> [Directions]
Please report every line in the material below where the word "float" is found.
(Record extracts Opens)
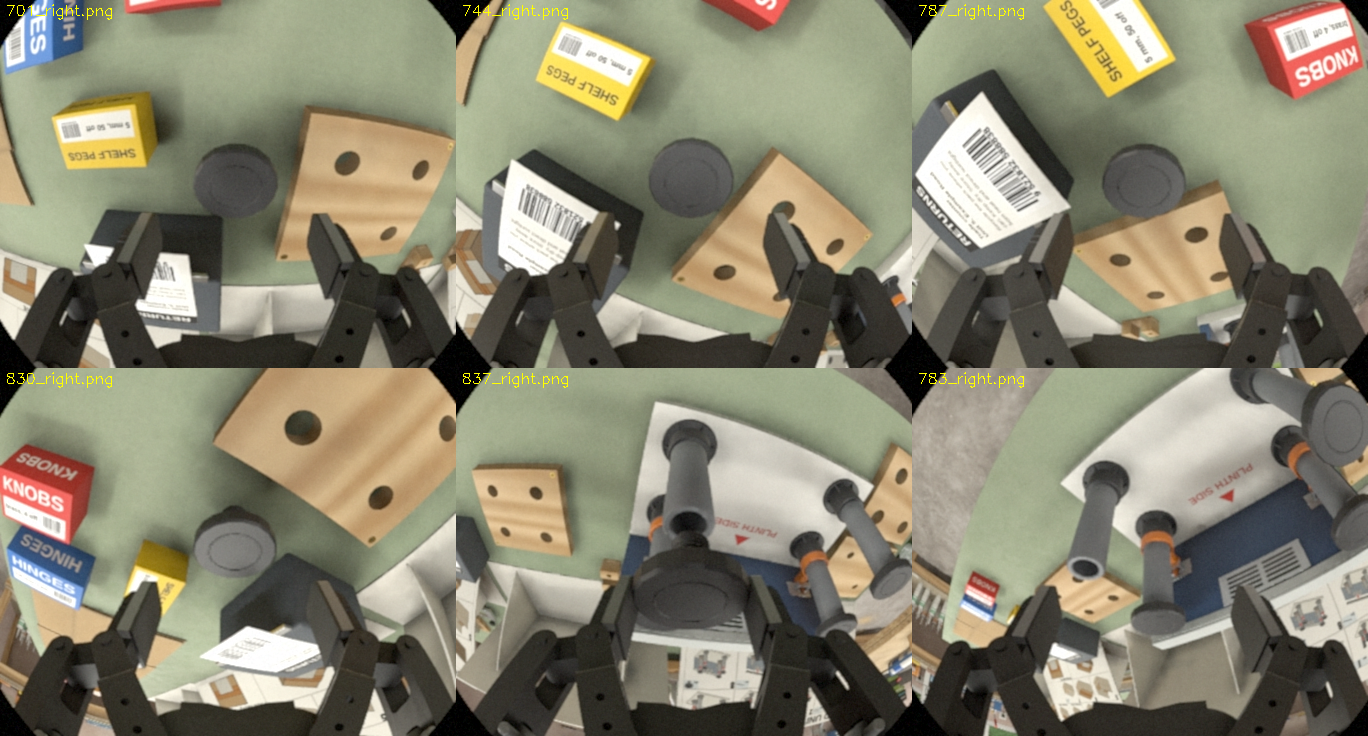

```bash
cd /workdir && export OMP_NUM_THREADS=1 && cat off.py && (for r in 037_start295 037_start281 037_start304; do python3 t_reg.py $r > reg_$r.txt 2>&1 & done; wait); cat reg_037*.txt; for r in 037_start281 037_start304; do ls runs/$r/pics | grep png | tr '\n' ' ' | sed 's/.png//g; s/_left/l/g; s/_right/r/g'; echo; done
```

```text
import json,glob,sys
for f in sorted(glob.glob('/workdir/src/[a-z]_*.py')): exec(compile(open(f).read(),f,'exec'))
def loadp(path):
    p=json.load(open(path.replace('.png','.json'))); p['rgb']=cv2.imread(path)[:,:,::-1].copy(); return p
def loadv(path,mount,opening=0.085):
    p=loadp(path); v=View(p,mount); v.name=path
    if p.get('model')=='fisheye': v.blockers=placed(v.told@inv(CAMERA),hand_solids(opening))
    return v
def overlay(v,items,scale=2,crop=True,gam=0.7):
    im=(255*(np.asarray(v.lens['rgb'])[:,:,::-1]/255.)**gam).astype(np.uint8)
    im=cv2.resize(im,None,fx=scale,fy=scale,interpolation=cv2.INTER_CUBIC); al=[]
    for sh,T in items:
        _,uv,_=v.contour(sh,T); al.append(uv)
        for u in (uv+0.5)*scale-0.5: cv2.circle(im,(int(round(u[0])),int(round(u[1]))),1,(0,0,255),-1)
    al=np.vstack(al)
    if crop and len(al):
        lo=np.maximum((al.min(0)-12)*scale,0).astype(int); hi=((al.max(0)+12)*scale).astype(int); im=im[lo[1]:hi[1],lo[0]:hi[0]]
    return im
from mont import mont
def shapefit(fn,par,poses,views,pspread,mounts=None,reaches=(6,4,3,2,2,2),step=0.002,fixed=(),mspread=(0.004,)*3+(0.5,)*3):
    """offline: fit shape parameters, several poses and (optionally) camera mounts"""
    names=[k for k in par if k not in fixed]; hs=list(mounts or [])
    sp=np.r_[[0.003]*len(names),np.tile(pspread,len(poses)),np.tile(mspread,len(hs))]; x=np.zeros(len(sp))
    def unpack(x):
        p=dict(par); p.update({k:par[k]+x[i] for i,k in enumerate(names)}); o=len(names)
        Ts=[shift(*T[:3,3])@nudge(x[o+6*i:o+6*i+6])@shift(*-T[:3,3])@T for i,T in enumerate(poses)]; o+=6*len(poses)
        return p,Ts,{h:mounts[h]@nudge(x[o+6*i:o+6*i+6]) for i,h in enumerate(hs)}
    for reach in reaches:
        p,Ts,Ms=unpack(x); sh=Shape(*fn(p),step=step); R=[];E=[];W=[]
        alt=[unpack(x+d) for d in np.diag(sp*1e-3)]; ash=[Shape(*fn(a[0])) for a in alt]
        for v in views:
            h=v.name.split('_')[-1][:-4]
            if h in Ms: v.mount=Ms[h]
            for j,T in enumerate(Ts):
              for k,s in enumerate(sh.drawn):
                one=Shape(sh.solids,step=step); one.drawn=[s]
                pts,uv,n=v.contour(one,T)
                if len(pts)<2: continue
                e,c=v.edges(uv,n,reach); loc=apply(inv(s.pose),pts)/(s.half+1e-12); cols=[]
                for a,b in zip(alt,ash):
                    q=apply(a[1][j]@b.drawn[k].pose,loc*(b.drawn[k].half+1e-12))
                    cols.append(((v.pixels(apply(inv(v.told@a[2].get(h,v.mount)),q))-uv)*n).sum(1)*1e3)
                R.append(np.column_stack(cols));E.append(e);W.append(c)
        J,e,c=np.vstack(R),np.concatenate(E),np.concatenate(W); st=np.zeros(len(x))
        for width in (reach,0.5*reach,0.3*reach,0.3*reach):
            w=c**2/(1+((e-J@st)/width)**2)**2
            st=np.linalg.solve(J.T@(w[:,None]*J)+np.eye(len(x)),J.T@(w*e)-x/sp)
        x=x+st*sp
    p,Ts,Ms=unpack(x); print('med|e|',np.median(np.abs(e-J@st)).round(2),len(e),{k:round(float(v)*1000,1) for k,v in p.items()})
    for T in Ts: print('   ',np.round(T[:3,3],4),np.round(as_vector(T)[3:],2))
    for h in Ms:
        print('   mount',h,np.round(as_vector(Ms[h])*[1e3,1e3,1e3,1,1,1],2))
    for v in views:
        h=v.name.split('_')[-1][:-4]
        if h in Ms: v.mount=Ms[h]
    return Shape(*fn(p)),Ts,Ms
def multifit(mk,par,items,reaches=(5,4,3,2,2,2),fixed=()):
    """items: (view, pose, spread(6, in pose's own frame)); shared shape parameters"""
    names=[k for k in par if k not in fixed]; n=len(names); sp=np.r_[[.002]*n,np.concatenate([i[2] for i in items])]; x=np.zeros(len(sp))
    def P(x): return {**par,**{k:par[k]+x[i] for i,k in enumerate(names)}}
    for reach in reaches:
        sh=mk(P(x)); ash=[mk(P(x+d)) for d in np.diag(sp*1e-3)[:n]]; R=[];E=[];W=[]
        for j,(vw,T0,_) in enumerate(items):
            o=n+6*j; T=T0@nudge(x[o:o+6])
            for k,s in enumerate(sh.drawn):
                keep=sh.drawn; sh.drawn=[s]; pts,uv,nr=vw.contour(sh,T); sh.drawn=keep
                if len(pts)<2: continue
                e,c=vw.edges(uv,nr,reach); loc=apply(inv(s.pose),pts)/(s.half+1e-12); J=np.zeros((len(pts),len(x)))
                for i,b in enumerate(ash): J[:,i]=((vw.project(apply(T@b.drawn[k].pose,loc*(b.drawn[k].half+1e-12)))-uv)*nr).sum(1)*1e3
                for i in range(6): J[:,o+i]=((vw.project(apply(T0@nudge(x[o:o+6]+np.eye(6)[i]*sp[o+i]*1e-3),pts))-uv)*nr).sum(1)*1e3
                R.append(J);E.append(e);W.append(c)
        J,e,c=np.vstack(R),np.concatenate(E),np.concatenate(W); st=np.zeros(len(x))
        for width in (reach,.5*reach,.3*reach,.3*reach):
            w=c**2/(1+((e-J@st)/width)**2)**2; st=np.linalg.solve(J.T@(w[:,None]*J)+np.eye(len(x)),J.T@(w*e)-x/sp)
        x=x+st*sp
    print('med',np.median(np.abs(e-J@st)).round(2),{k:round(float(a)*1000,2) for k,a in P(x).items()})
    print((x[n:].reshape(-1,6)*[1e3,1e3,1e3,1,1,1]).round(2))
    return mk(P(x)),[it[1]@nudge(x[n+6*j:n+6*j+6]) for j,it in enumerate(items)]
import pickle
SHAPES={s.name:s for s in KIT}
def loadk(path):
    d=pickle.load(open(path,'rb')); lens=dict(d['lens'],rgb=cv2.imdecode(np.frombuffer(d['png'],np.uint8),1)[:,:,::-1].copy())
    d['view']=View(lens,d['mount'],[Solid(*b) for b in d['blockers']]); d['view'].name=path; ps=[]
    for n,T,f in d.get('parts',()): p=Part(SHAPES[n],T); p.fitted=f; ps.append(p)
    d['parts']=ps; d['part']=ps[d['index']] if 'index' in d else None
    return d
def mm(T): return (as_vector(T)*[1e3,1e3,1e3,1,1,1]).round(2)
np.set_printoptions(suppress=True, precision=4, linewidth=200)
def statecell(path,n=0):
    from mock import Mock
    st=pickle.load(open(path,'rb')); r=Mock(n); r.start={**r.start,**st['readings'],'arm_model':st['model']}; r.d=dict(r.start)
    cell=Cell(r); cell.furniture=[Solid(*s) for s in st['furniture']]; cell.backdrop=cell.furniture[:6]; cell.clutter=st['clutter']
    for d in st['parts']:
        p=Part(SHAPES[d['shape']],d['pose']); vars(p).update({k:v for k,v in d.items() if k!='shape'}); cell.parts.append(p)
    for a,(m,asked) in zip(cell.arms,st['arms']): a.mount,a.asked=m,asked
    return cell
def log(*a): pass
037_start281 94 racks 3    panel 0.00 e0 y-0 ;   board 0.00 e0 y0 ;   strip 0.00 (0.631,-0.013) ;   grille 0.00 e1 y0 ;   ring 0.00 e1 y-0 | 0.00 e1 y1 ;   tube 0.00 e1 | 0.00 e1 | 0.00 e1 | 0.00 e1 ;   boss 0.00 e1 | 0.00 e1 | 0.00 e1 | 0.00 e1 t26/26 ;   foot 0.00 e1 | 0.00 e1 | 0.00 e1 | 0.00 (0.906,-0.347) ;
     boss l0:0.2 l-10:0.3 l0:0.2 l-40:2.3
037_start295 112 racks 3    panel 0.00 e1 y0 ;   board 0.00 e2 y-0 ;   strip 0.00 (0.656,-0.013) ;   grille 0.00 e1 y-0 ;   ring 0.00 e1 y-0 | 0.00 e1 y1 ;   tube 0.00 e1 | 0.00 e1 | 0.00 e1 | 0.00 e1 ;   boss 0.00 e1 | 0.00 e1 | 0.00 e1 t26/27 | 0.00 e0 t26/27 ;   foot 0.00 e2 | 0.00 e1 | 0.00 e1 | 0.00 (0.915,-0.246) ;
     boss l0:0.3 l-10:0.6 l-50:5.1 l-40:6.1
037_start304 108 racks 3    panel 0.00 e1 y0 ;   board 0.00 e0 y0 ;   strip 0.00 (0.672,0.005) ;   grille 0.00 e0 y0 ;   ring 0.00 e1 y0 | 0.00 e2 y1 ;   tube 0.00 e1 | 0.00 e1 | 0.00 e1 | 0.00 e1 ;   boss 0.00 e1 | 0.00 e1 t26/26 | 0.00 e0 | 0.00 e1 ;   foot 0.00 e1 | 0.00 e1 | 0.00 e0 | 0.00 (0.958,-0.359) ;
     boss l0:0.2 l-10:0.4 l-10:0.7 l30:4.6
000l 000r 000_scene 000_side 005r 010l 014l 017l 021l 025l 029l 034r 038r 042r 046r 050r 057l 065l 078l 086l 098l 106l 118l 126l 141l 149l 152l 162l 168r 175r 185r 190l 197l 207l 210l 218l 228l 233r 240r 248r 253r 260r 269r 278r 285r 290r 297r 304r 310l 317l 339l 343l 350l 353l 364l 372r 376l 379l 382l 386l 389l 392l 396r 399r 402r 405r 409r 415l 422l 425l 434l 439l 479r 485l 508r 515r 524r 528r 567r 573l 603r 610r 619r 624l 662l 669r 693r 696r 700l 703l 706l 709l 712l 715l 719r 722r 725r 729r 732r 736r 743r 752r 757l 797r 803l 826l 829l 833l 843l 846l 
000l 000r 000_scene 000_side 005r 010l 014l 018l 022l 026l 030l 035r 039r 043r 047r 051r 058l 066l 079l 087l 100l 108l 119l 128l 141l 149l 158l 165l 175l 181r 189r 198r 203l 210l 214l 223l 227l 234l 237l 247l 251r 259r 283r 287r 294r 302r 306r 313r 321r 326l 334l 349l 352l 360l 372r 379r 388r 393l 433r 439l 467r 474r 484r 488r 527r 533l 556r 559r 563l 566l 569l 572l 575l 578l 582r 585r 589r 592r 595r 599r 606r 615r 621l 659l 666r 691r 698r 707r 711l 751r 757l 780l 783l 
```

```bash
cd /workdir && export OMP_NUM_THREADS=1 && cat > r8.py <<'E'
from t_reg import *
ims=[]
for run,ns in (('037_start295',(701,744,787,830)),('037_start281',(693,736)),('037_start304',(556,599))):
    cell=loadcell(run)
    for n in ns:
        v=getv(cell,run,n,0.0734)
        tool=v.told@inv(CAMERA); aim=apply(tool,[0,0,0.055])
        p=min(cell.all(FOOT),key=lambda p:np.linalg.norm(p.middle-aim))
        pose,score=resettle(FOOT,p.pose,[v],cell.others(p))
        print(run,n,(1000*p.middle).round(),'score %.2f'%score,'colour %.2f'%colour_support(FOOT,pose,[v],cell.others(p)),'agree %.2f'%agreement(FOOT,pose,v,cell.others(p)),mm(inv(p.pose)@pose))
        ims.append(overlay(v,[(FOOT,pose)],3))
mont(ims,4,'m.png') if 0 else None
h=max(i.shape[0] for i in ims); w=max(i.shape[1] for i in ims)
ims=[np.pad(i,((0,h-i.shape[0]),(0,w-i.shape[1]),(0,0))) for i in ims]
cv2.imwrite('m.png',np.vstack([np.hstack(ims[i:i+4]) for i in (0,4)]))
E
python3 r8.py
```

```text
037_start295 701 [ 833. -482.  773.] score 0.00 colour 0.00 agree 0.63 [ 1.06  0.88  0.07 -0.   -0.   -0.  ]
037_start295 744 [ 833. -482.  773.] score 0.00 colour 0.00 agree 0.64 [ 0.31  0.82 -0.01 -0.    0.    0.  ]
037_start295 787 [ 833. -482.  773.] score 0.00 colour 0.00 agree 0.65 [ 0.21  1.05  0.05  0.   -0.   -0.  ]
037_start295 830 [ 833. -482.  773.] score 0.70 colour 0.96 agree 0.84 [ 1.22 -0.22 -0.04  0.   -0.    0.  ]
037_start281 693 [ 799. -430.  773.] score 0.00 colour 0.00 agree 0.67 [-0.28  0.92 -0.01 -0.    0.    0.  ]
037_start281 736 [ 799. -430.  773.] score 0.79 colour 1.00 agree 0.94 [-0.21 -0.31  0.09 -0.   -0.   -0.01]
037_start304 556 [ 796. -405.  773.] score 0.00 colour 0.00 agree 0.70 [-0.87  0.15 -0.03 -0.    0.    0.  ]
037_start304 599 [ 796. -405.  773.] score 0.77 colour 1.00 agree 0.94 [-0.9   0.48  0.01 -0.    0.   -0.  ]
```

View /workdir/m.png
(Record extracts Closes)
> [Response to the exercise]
    p,Ts,Ms=unpack(x); print('med|e|',np.median(np.abs(e-J@st)).round(2),len(e),{k:round(float(v)*1000,1) for k,v in p.items()})
    print('med',np.median(np.abs(e-J@st)).round(2),{k:round(float(a)*1000,2) for k,a in P(x).items()})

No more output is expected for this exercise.